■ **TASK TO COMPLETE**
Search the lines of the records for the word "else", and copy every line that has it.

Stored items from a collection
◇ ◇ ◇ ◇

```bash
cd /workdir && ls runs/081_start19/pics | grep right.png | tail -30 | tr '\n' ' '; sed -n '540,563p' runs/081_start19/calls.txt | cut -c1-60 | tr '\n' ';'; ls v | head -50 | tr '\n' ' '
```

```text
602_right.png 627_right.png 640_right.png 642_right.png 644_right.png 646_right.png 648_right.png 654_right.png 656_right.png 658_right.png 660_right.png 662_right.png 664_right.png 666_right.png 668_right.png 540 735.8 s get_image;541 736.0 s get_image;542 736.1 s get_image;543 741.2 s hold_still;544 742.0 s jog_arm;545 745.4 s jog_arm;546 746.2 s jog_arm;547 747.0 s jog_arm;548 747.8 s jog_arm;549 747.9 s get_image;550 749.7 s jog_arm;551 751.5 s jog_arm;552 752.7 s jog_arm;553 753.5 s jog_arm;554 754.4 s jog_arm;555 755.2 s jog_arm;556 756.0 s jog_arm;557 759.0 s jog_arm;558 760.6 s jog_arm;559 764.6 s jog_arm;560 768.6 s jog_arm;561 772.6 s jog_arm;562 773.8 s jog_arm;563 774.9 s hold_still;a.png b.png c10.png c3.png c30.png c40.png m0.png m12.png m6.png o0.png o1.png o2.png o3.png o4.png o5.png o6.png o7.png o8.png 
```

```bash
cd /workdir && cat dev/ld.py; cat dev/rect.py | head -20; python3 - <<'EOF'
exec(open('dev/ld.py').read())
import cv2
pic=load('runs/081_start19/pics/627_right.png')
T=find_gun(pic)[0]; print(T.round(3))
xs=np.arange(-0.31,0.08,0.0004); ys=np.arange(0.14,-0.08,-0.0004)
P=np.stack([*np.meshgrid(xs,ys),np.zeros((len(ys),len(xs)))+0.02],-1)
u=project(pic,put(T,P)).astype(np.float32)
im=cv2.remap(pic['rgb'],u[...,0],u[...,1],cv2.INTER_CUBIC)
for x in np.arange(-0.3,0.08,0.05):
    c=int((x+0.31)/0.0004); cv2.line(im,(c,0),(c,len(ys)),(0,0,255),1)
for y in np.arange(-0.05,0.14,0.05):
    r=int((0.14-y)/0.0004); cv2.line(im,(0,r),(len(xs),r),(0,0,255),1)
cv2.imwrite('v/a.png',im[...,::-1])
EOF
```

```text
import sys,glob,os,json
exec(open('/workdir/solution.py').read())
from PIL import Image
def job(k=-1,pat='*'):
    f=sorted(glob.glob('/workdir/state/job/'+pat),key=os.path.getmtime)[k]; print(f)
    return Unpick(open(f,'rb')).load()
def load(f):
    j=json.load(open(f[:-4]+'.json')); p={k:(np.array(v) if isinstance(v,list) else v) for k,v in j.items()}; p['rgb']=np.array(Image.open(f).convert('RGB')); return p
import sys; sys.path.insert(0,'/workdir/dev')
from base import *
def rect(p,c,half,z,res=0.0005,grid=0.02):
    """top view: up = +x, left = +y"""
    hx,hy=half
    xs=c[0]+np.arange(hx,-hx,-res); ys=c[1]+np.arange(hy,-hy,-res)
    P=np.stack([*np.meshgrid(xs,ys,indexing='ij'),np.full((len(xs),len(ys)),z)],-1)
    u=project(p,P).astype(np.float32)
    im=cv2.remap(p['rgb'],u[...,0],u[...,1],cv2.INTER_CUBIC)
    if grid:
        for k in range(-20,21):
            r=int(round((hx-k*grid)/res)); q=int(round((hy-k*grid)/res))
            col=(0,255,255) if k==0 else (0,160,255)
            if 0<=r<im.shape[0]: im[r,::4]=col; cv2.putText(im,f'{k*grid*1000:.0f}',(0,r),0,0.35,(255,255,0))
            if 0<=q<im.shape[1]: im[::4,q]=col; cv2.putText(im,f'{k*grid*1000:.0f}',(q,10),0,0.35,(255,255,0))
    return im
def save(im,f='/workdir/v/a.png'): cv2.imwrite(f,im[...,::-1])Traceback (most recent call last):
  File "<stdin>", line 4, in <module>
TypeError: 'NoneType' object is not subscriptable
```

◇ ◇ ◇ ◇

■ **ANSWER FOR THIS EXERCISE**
    j=json.load(open(f[:-4]+'.json')); p={k:(np.array(v) if isinstance(v,list) else v) for k,v in j.items()}; p['rgb']=np.array(Image.open(f).convert('RGB')); return p
            col=(0,255,255) if k==0 else (0,160,255)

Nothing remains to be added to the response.